Think of this analogy: vegetables don’t always taste great unless they are cooked. Furthermore, these vegetables won’t be loved unless they are cooked to reveal the right color and consistency thus making them appetizing. Likewise, for the best response to your marketing programs, interactions should be “cooked” according to your customers’ particular preference. It is a challenging task to understand your customers’ behavior and to forecast marketing performance appropriately based upon the potential outcomes of this behavior. Analysis plays a critical role in this process.

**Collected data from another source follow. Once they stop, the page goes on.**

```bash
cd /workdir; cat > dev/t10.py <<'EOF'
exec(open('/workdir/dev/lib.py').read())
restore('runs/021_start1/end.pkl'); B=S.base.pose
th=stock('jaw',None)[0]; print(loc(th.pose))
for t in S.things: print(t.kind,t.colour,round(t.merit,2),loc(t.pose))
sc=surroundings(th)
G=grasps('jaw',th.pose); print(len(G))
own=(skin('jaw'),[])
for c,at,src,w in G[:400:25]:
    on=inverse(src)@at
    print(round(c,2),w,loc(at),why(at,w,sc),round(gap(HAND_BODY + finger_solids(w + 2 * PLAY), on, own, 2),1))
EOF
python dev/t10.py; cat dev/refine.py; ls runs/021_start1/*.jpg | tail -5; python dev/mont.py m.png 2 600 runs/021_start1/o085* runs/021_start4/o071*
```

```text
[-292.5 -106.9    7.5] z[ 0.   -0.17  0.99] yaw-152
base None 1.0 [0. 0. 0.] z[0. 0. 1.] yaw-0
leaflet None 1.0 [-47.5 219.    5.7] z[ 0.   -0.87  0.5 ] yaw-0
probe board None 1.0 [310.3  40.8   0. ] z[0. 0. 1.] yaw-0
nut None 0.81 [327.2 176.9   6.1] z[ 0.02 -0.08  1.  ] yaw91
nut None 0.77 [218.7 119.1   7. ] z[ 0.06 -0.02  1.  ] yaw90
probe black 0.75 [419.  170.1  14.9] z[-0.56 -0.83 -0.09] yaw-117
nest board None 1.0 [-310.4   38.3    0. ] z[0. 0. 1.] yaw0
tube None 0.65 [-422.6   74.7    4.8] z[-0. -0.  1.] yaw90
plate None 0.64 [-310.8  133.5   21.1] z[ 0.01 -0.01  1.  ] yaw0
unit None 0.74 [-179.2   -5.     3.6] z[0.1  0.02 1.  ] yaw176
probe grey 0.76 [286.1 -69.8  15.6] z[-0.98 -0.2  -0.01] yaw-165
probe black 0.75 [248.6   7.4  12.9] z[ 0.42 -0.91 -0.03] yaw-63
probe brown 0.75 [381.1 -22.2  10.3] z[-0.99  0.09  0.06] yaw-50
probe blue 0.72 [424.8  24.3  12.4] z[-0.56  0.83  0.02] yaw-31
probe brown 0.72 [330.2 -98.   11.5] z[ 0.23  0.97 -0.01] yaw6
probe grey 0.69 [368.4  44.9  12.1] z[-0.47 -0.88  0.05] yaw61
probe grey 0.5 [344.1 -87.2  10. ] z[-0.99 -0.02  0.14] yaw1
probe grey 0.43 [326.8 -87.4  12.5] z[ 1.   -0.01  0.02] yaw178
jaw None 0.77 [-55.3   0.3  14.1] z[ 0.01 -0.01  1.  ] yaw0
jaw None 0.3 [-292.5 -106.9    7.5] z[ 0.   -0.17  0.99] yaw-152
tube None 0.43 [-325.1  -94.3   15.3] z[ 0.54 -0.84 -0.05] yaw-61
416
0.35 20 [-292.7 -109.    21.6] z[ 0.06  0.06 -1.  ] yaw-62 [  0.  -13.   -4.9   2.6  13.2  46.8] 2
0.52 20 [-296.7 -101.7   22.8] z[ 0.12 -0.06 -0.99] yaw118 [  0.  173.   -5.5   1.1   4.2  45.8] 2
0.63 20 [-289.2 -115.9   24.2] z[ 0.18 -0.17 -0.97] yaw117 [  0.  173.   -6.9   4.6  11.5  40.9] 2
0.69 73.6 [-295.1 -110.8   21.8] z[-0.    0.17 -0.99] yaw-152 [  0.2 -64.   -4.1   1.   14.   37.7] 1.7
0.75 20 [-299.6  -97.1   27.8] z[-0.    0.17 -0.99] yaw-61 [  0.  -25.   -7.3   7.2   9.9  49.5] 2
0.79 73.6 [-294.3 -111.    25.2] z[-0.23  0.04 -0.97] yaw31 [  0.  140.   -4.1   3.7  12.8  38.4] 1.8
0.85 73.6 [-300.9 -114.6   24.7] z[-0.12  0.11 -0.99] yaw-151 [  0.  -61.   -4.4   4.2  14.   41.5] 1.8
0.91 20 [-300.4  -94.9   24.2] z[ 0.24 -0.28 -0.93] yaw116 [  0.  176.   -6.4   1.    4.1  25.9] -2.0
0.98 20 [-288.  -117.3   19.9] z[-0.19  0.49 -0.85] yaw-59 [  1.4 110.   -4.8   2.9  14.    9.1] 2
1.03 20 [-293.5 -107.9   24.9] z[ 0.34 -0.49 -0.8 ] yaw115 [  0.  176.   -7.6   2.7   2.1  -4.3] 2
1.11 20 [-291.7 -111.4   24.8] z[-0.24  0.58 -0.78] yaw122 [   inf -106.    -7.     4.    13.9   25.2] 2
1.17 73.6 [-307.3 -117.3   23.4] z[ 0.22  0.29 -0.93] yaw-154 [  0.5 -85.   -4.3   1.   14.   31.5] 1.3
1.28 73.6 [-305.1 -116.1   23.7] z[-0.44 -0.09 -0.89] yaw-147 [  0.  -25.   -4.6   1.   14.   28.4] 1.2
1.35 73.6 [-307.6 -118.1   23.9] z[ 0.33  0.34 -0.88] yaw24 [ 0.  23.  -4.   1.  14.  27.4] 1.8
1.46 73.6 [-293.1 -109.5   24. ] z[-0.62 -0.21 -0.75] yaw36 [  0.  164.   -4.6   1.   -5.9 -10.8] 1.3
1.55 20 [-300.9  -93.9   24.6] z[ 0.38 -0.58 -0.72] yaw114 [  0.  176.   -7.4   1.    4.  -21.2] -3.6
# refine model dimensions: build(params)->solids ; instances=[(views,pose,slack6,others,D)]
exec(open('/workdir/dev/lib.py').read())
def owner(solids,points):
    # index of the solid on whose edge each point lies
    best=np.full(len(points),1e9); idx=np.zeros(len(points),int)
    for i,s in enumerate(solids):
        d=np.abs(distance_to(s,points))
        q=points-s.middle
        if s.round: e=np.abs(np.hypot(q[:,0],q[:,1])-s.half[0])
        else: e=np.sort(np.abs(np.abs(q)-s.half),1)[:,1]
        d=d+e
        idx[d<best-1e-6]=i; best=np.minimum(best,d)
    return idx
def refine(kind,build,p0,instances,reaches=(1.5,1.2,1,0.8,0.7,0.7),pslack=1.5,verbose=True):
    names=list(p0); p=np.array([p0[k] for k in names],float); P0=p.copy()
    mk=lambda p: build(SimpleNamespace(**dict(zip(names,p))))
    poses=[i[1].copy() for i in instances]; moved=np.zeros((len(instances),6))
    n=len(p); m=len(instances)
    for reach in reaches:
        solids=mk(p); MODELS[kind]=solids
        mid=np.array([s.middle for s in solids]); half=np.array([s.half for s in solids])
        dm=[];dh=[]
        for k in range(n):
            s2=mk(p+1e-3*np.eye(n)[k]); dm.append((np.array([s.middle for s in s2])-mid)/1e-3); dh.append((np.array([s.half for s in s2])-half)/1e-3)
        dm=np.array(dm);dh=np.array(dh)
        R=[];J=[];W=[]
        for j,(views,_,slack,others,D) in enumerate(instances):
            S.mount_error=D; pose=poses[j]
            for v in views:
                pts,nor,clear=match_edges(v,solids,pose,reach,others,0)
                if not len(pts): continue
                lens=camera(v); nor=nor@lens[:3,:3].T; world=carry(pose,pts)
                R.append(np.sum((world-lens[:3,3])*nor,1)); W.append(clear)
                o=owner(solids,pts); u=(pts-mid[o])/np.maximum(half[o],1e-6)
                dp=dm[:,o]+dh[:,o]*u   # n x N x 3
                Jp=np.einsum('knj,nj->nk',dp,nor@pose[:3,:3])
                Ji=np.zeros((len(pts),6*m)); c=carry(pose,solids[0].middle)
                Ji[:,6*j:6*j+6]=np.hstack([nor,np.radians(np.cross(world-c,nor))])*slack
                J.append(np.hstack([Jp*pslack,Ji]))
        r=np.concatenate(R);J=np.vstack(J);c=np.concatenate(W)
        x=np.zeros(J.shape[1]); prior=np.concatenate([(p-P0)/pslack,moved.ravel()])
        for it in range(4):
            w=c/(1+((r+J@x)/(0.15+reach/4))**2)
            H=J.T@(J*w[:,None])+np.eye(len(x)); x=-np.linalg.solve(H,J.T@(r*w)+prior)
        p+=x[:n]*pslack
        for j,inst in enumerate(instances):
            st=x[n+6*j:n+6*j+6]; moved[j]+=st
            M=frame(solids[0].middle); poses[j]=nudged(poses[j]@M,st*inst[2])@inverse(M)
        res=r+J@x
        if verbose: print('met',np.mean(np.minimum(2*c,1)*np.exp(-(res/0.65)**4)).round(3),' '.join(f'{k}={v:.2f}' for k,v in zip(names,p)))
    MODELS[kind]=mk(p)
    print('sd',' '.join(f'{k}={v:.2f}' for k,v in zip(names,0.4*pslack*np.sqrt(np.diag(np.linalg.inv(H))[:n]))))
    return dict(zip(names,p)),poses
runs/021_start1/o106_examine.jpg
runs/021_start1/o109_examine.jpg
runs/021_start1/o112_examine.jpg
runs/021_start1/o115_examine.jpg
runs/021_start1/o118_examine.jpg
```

First, the structure of data decisively affects what kind of analysis can be brought to the table. Customer interaction analysis demands information about customer behavior, such as how they react to a certain product continuously, how they respond to a marketing campaign program in mail, email and phone, and so on. Also, demographic information is an important building block in this analysis. For example, I intended to initiate an analytical model for a client that has a combination of B-to-B and B-to-C business. As a healthcare company, its targeted customer includes non-profit and for-profit business entities and individuals. A behaviorally-driven customer analysis and marketing segments will drive the marketing campaign to be more efficient and cost-effective, as our client also recognizes. However, no real analysis can be carried out at this point, because little behavioral information is available from the current database. Now, we are using the campaign and business intelligence tools to create the behavioral-tracking system and accumulate information for future analytical modeling.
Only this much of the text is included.